Но это писалось очень задолго до приезда Жана Мелье, хотя и не потеряло силы в его дни. Если

Мелье находился в Париже летом 1725 года, он мог получить и более наглядный опыт. Из-за дороговизны хлеба на улицы Парижа высыпало огромное количество простонародья. Конные жандармы наступали на толпу с саблями наголо. Двое наиболее буйствовавших были повешены в Сент-Антуанском предместье, на главной улице. Толпы удалось рассеять, но еще некоторое время на стенах появлялись прокламации, поносившие министерство и грозившие поджечь весь Париж. Эти кратковременные события в столице тоже были всего лишь ослабленным отражением более сильных штормов, свирепствовавших подальше от Парижа: в то же самое время в Кане, Руане и Ренне произошли настоящие восстания.

Один раз за всю свою шестидесятипятилетнюю жизнь Жан Мелье был вне Шампани. И эта поездка в Париж по силе контраста и буре мыслей, может быть, весила столько же, сколько вся жизнь в Шампани. А если бы мы узнали, с кем он там виделся и что читал, то, может быть, сказали бы, что эта чаша весов даже перевешивает.

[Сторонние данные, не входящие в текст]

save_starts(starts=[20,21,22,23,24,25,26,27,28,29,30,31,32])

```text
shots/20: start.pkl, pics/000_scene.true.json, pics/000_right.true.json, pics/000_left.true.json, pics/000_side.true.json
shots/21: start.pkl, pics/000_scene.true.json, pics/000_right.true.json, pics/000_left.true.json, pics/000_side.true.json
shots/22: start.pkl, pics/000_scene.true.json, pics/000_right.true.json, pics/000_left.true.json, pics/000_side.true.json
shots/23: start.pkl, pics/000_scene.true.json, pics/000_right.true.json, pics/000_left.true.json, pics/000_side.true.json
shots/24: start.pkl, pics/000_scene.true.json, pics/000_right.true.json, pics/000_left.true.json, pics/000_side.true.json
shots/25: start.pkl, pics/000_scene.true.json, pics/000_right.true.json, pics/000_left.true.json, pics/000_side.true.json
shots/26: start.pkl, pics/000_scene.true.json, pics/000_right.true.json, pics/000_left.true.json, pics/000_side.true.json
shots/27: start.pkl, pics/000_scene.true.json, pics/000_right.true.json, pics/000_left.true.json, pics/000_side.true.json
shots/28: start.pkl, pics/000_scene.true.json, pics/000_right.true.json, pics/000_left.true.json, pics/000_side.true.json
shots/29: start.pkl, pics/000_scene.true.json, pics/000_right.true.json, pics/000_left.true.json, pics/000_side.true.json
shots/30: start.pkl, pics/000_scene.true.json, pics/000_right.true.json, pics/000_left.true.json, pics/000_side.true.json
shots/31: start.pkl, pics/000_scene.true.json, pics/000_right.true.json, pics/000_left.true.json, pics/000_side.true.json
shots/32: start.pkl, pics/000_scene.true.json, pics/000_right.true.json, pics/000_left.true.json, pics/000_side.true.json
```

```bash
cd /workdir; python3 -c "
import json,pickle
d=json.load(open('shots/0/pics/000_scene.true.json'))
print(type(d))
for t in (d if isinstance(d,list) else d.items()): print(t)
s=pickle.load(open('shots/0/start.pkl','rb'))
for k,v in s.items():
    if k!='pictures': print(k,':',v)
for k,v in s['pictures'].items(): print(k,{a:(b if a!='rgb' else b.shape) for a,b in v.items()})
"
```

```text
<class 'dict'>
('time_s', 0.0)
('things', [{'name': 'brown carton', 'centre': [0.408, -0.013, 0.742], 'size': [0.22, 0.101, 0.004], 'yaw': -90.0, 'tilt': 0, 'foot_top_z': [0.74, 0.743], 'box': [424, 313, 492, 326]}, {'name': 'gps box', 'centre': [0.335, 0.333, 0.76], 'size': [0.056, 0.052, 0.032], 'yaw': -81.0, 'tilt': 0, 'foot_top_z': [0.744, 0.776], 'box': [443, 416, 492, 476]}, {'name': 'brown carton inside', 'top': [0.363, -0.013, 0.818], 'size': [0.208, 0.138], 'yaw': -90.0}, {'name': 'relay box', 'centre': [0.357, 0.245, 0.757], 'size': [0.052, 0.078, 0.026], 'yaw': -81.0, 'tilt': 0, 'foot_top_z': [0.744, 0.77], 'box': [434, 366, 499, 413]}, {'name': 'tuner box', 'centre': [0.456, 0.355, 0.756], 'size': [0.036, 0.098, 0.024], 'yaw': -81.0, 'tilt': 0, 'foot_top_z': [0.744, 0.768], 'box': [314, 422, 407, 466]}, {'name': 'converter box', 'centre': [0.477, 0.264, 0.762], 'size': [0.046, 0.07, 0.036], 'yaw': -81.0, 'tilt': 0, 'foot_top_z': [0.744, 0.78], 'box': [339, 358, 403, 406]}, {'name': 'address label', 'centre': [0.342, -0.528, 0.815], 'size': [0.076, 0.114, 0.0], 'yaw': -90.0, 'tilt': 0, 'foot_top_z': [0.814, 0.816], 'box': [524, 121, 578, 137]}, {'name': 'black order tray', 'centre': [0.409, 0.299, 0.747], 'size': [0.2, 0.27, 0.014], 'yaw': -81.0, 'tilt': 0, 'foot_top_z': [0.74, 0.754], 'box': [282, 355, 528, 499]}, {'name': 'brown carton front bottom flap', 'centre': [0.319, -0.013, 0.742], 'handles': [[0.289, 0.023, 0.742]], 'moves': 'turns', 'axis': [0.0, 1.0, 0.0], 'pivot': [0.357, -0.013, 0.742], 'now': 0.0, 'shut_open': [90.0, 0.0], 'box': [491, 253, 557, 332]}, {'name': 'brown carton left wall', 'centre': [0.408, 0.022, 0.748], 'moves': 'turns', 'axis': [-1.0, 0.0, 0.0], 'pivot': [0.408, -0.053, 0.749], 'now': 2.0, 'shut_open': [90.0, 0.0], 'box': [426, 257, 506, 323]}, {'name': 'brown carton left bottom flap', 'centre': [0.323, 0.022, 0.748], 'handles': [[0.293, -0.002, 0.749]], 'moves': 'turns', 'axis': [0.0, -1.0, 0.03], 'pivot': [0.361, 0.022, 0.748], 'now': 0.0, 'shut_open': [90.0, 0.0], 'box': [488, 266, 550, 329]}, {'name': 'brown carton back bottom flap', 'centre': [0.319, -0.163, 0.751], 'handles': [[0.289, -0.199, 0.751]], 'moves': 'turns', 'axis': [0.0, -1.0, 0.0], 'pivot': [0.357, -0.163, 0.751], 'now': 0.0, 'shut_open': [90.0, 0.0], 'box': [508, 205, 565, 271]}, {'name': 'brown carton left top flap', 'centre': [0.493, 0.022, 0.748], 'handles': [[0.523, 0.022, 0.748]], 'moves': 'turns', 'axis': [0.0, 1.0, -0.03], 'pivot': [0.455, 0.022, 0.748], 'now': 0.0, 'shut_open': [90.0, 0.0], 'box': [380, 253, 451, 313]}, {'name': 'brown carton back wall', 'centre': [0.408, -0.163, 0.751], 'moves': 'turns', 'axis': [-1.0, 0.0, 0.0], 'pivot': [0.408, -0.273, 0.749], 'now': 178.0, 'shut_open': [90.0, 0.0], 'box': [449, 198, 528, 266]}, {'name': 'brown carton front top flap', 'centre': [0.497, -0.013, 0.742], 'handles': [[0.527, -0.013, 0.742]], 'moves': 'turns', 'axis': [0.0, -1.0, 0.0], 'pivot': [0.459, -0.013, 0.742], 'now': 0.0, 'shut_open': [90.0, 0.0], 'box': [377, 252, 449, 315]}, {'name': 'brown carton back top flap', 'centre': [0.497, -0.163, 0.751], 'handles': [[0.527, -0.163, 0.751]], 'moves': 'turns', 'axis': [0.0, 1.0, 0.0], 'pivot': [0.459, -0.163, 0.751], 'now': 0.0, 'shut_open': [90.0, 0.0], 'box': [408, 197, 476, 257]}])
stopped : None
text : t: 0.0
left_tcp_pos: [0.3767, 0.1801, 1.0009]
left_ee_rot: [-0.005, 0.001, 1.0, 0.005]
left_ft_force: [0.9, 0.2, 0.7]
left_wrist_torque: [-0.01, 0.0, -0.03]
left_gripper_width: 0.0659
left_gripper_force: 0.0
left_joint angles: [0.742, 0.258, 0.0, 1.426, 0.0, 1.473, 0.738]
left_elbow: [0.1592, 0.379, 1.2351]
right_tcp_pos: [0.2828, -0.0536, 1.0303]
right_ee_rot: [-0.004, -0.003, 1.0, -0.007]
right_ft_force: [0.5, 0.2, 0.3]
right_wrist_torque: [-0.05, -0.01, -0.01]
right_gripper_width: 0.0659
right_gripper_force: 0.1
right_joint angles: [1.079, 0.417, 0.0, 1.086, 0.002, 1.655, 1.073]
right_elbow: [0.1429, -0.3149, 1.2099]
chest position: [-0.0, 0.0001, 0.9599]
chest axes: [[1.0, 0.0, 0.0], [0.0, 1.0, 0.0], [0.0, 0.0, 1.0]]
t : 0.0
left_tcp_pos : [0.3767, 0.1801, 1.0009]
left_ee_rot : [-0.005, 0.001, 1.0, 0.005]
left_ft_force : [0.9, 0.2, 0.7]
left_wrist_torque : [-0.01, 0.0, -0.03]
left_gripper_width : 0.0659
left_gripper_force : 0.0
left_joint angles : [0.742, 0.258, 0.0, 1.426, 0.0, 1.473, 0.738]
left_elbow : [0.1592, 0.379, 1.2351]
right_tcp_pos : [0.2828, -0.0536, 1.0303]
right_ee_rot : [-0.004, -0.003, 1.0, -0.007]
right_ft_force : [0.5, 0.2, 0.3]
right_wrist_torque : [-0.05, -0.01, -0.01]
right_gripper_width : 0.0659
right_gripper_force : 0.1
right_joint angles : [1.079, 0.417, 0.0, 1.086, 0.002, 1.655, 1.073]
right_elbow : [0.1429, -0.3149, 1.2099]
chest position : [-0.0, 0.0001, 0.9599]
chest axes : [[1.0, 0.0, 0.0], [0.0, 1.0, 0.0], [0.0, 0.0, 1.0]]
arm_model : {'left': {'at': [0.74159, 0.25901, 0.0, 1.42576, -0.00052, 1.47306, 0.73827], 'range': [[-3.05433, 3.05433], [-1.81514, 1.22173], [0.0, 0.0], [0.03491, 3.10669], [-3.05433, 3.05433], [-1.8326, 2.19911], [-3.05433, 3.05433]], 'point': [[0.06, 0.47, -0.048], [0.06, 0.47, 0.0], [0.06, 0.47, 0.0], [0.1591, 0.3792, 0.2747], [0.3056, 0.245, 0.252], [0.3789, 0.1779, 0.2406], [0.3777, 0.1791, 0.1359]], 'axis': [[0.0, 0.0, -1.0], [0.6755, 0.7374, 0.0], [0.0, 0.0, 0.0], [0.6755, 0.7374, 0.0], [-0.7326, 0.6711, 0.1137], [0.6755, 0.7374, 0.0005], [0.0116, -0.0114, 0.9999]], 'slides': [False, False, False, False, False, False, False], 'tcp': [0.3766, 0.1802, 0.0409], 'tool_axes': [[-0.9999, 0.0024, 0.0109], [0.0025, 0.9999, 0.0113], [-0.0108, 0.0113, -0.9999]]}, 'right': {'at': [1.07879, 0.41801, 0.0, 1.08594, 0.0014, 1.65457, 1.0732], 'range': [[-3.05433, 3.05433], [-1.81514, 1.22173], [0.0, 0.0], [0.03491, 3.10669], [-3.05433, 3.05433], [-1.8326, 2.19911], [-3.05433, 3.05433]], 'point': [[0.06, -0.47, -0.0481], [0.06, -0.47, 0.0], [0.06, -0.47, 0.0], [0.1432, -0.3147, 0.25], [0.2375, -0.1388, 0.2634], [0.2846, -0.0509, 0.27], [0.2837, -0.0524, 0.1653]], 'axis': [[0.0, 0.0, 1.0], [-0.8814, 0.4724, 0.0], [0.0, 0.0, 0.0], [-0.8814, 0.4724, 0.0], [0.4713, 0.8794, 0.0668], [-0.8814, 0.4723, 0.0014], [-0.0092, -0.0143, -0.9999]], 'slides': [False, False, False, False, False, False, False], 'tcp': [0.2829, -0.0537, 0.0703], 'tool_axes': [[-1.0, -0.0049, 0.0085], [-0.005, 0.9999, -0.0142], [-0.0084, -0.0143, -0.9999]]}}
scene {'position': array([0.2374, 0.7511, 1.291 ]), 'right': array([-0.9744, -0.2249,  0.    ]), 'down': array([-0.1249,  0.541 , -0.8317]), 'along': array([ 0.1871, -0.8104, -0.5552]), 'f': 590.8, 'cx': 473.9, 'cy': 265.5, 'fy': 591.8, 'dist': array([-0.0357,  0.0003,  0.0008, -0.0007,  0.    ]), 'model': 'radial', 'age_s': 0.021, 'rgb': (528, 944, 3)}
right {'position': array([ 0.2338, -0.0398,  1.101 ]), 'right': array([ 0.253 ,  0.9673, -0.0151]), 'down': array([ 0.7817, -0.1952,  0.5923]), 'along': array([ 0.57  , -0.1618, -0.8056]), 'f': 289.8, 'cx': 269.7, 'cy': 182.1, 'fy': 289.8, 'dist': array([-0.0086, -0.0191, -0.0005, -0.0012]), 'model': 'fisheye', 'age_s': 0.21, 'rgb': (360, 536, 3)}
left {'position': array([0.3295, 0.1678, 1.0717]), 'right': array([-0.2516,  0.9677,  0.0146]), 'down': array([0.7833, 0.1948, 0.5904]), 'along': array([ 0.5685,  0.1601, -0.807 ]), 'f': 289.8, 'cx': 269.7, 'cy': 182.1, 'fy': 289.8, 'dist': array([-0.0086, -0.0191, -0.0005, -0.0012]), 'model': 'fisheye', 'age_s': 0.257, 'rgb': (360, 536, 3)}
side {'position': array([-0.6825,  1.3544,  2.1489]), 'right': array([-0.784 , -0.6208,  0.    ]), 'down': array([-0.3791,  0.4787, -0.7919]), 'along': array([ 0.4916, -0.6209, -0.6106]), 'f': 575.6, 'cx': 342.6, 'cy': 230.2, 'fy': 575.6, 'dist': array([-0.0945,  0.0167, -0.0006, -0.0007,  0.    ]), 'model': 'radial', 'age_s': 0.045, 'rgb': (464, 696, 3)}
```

А затем снова Этрепиньи. Снова шум леса и плывущий в тихом воздухе звон колокола. Захватывающая ум, сердце, волю, дыхание работа над своим сочинением. И подстегивающая ее медленно приближающаяся слепота.

Глава 4. Великая смерть

Больше в жизни Жана Мелье не было ни происшествий, ни событий; сказали бы, что не было ничего. Снова хоронил и снова крестил — с теплотой к людям и с холодом к вере. Плохо скрывая брезгливость, служил свои мессы. В своем сочинении он так и писал, обращаясь к прихожанам, что решил, хоть и поздно, открыть им глаза на те нелепые заблуждения, «которые я сам имел неприятную обязанность поддерживать в вас. Говорю — неприятную, потому что эта обязанность поистине была мне тяжела. Поэтому я лишь с великим отвращением и довольно небрежно исполнял ее, как вы могли это заметить».

Мелье пишет, что никогда, никогда в своей жизни не был он уж так глуп, чтобы придавать значение таинствам и сумасбродствам религии, чтоб его влекло участвовать в них, чтоб хоть говорить о них с почтением. Он выказывал бы лишь свое презрение к ним, если б только можно было ему говорить сообразно своим убеждениям или взглядам. О, конечно, — Мелье снова повторяет это, — прихожане отлично могли заметить, он не предавался святошеству. Однако вместо того чтобы высказывать им свои мысли, он все-таки наставлял их в религии и хоть изредка с ними беседовал о ней. Это вытекало из того, что ведь он взял на себя обязанности священника данного прихода.